Às 6:30 da manhã nas câmaras do Rei:
Em um mundo onde as pessoas geralmente trabalhavam de acordo com a duração do dia, em um palácio Tudor, o dia corria no ritmo regular dos relógios mecânicos. Lá pelo final do reinado de Henrique VIII, um gigantesco relógio astronômico fora instalado em Hampton Court. Este trabalho ficou a cargo do relojoeiro do rei, Nicholas Oursiam, que também fabricava relógios portáteis. Na Câmara privada, houve um relógio em um pilar esculpido.
Os primeiros à acordarem eram os atendentes pessoais do Rei. Era esperado que eles estivessem acordados e prontos às 7 horas da manhã ou antes, se o Rei decidisse na noite anterior, que precisaria iniciar o dia mais cedo. Em 1520, por exemplo, Henrique levantou-se diariamente às 4 ou 5 da manhã, e caçava até às 9 ou 10 da noite. Levantar às 7 significava por boa parte do ano, trabalhar à luz de caras velas de cera. Esta era uma despesa que os Tudors geralmente gostavam de evitar. Por este motivo, o resto da Corte, levantava mais tarde e terminava o trabalho cedo, para fazer o melhor uso possível da luz do dia.

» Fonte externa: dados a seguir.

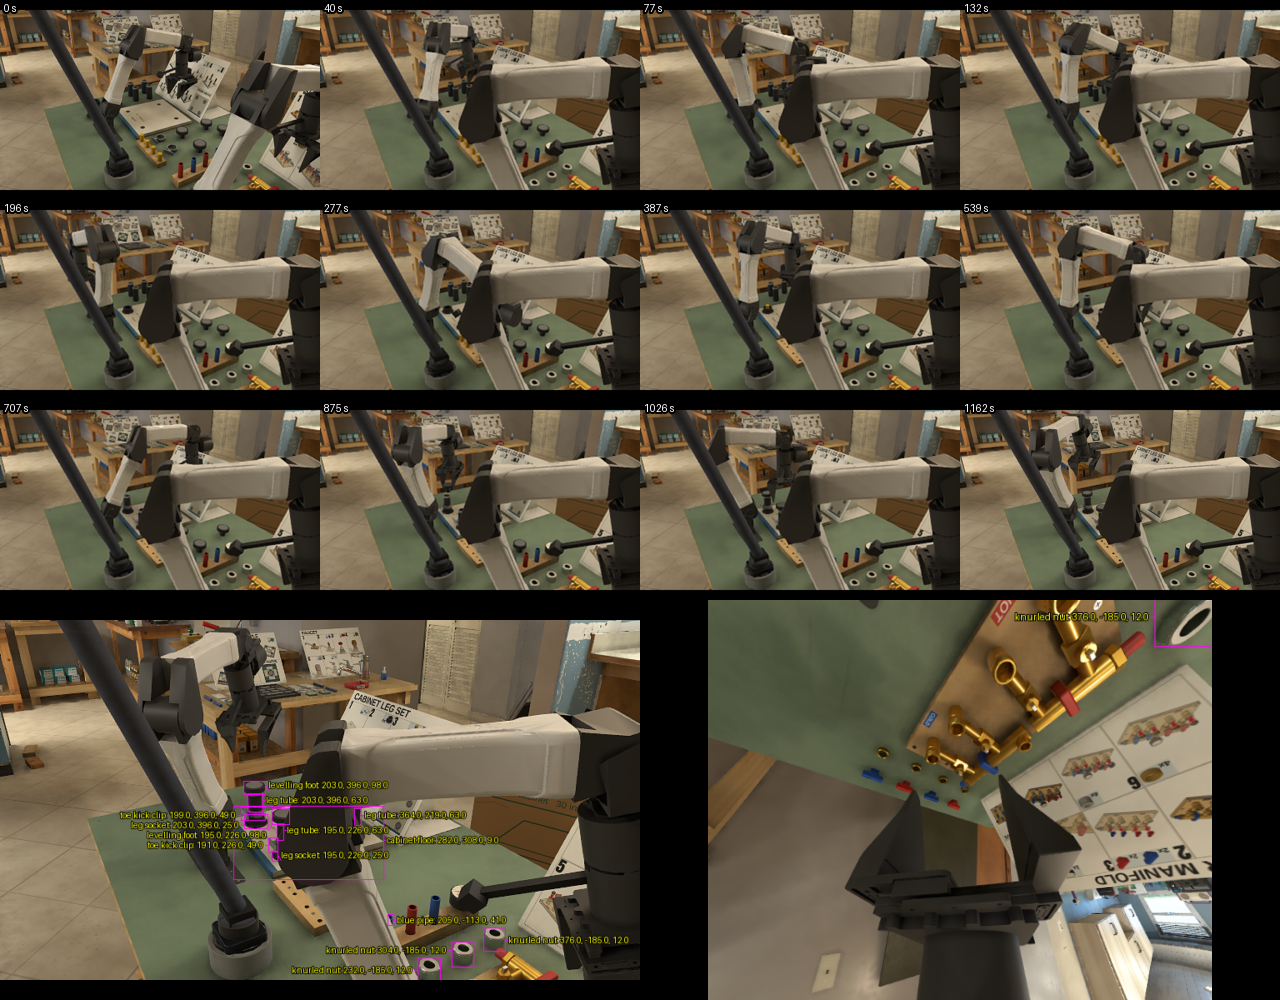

Os seguintes à acordarem, eram os quatro criados da Câmara privada. Eles foram nomeados como William e Hyrcan Brereton, Walter Welsh e John Gary. Servos pessoais, muitas vezes eram encontrados dormindo na mesma câmara com seu mestre. Embora os servos de Henrique se hospedassem em outros cômodos do palácio, pelo menos dois deles deveriam estarem prontos e esperando na câmara privada às 06:00-07:00 da manhã. Eles tinham que limpar as pallets (esteiras de palha em onde dormiam), fazer o fogo, limpar o quarto, espalhar palha limpa no chão e remover “todo o tipo de imundície”. Quando o rei estivesse levantado, ele iria encontrar a câmara em questão, limpa e saudável, sem qualquer cheiro desagradável ou coisas do gênero, como a nobre pessoa de vossa majestade, pudesse exigir.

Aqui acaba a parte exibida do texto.